100 Days of Narendra Modi

28 Thu Aug 2014

Posted by Jaideep A. Prabhu in India, South Asia

≈ Comments Off on 100 Days of Narendra Modi

Tags

100 Days, ASEAN, Australia, Bangladesh, Bharatiya Janata Party, Bhutan, BJP, BRICS, FDR, Franklin Delano Roosevelt, India, Iraq, Israel, Japan, Lok Sabha, Napoleon, Narendra Modi, National Democratic Alliance, NDA, Nepal, Rajya Sabha, SAARC, Sushma Swaraj, United States, Vietnam

It was US president Franklin Delano Roosevelt who borrowed the term ‘100 Days’ from Napoleonic history to describe the feverish working of the 73rd US Congress which had sat for a 100 days from March 09 to June 17, 1933. The term was first used in a radio address on July 24 of the same year and contrary to popular belief, it does not refer to FDR’s first 100 days in office – he was sworn in five days earlier – but that session of Congress.

Since then, 100 Days has gone on to become a barometer of performance of all US presidents, much to their chagrin, and now an Indian prime minister. Few leaders have enjoyed the sort of control FDR and the Democrats had over the House and Senate in 1933 – a 196-vote margin in the former and a 23-vote margin in the latter. Unfortunately for Modi, he holds a small majority of 64 in the Lok Sabha but is 67 votes short of a majority in the Rajya Sabha.

Beyond numbers, the 100 Days barometer is unsuited to a system of government wherein the Executive is not as powerful as it is in a presidential system. Furthermore, the short time frame is not as fair a judge of a new government as an annual address to the nation, taking stock of the achievements, shortcomings, and ambitions of the next year, would be…the first one after a full year in office. As Sir Humphrey would have reminded his audience, diplomacy is about surviving until the next century whereas politics is about surviving until Friday afternoon.

In the realm of foreign policy, Modi’s 100 days have been been interesting; right off the bat, he invited the leaders of the South Asian Association for Regional Cooperation (SAARC) to his inaugural address and spent time each of them the day after his swearing-in ceremony. It was an interesting choice of guests, shunning all the major powers and even strategic partners like Israel or Japan. However, it appeared to be the first play of the new prime minister’s decision to pivot India towards Asia. During his conversation with Nawaz Sharif, Modi pushed Sharif again on the granting of Most Favoured Nation status by Pakistan to India, which has been pending for almost two decades. This initial optimism towards Pakistan was dampened after India cancelled foreign secretary-level talks after the Pakistani high commissioner to Delhi met with the leaders of the All Parties Hurriyat Conference (APHC) leaders.

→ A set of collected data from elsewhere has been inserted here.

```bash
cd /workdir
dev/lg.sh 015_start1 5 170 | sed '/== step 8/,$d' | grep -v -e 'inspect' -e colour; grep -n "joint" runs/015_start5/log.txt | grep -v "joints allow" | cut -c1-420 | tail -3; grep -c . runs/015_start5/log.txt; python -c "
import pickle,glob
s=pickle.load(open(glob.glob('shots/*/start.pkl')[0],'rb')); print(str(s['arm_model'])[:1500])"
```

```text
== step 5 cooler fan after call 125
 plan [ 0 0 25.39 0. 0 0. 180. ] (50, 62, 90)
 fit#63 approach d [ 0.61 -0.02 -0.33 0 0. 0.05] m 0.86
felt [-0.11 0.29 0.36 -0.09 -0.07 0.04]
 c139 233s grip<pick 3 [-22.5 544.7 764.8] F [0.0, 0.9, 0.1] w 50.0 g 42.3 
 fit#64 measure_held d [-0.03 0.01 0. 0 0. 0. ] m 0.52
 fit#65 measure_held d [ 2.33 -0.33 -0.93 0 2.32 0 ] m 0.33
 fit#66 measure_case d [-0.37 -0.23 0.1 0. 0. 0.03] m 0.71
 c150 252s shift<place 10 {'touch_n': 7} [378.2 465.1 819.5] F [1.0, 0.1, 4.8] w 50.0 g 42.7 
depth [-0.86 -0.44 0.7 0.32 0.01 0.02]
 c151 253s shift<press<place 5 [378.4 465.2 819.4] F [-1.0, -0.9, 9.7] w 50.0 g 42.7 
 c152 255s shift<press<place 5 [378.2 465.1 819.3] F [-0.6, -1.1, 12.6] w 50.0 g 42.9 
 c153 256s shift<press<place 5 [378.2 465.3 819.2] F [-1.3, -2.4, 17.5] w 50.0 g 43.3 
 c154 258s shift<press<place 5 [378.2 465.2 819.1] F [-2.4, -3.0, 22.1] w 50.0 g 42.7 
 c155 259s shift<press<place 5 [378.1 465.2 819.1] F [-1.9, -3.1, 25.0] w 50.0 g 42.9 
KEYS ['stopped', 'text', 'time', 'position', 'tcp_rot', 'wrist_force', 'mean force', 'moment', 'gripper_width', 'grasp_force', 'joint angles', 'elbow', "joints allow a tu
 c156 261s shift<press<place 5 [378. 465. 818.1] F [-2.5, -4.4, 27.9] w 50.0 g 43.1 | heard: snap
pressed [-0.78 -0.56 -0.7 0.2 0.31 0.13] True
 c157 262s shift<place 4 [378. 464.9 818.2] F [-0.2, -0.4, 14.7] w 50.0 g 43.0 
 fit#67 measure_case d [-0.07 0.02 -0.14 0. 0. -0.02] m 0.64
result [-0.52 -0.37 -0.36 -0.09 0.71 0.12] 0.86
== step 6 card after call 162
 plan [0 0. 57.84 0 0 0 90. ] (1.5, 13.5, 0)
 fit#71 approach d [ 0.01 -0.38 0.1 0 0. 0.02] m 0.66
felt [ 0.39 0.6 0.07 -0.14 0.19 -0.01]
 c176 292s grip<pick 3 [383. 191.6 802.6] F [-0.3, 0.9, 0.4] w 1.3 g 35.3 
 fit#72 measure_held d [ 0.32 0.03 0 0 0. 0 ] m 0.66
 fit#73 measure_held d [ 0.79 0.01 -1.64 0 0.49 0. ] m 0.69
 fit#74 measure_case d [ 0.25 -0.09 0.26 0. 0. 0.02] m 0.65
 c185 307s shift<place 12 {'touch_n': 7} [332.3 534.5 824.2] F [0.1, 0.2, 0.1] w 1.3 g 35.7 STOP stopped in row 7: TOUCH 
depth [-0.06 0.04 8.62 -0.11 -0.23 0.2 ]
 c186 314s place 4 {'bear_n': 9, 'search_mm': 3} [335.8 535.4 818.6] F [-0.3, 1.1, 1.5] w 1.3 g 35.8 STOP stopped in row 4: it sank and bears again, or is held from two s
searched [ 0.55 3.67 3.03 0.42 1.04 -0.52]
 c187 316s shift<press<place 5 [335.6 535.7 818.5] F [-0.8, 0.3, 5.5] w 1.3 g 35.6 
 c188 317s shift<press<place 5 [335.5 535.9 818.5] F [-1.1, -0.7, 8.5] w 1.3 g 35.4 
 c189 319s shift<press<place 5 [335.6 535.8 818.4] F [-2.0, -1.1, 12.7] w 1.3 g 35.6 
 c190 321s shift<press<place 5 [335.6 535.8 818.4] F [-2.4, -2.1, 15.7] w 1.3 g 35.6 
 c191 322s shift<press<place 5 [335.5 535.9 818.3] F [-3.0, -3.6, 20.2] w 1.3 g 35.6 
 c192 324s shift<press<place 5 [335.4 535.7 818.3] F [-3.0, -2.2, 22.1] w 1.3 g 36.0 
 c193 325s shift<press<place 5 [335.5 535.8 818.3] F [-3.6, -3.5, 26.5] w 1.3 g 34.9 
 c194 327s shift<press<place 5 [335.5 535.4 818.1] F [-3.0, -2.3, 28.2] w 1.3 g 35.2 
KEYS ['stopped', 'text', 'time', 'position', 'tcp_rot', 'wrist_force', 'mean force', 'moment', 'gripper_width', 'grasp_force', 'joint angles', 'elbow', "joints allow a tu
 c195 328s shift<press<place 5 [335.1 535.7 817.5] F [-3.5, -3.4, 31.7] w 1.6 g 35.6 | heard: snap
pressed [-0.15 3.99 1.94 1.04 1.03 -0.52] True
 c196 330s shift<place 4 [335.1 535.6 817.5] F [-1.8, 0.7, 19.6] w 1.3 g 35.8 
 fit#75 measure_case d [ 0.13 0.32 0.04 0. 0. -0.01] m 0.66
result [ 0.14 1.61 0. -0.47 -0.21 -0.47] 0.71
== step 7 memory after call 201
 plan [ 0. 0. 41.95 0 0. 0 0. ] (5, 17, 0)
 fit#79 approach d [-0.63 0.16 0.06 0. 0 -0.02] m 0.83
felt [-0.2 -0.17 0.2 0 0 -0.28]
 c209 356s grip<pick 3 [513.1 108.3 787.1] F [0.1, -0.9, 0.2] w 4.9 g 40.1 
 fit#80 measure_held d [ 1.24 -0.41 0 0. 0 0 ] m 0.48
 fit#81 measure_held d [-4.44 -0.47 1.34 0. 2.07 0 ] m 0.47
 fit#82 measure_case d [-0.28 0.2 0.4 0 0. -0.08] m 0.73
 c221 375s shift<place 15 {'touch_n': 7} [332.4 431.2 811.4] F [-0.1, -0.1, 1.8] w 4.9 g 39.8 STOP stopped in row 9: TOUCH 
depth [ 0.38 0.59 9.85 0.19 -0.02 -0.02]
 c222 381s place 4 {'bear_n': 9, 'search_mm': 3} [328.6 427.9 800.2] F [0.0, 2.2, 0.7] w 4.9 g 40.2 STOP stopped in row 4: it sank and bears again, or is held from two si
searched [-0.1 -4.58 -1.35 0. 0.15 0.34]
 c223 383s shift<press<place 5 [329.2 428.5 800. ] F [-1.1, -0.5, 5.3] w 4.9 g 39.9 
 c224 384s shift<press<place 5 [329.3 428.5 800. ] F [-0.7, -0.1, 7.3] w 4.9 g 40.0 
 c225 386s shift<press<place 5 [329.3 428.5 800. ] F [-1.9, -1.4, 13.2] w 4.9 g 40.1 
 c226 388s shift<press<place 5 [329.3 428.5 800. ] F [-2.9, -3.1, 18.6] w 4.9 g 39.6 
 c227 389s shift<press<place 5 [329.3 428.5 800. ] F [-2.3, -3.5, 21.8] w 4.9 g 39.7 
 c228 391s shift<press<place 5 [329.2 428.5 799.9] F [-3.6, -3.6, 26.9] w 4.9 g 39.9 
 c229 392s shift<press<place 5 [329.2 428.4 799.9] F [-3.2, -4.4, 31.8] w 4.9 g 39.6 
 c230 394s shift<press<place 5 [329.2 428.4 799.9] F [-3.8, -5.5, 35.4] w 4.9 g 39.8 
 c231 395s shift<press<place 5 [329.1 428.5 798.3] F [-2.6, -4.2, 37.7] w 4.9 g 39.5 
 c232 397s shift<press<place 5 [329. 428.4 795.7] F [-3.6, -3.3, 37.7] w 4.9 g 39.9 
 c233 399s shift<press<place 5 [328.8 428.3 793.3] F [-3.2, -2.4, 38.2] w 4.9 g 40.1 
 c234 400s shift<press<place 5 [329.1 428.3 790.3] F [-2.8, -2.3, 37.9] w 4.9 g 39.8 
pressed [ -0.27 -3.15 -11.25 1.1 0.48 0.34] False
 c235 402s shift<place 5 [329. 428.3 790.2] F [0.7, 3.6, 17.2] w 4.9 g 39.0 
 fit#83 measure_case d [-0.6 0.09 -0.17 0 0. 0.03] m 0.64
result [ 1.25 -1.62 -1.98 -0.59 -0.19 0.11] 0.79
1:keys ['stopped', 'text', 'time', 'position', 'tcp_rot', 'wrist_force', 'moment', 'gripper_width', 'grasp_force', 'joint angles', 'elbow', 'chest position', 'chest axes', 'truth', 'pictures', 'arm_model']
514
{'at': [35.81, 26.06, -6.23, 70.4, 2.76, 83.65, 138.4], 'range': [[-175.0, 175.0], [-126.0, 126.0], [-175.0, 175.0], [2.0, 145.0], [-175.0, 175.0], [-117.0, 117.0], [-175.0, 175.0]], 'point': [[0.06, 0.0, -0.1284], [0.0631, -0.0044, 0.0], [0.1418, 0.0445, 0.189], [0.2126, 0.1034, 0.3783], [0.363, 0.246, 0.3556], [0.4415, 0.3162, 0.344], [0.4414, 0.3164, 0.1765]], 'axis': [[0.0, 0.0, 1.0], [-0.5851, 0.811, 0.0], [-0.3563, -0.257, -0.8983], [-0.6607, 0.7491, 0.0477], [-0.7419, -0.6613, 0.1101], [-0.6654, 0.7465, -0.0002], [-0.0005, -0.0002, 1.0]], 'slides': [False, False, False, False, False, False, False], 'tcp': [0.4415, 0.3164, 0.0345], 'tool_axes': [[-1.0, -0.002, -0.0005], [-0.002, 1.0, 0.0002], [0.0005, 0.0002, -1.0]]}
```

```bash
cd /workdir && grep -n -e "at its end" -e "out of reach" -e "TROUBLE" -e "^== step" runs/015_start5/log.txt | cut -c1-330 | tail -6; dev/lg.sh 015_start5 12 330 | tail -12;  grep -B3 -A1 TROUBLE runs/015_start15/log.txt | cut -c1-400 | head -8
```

In line with the Bharatiya Janata Party’s manifesto to reinvigourate SAARC, Modi’s first international visit was to Bhutan, followed by a visit to Nepal; his foreign minister, Sushma Swaraj, also visited Bangladesh. The flurry of foreign visits to the neighbours, has resulted in agreements on Indian aid, the joint development of hydroelectic power, and discussions on any grievances such as the India-Nepal Friendship Treaty of 1950.

Another major foreign policy initiative by Modi Sarkar came during the BRICS summit at Fortaleza right after the World Cup finals. The New Development Bank was established, with India as its first chairman and its headquarters in Shanghai. The bank provides yet another avenue for India to develop its soft power while fostering new markets for its goods and services. Modi had previously met with Chinese foreign minister Wang Yi in Delhi regarding Beijing’s investment in Indian manufacturing and special economic zones. China has also accepted India’s full inclusion into the Shanghai Cooperation Organisation (SCO).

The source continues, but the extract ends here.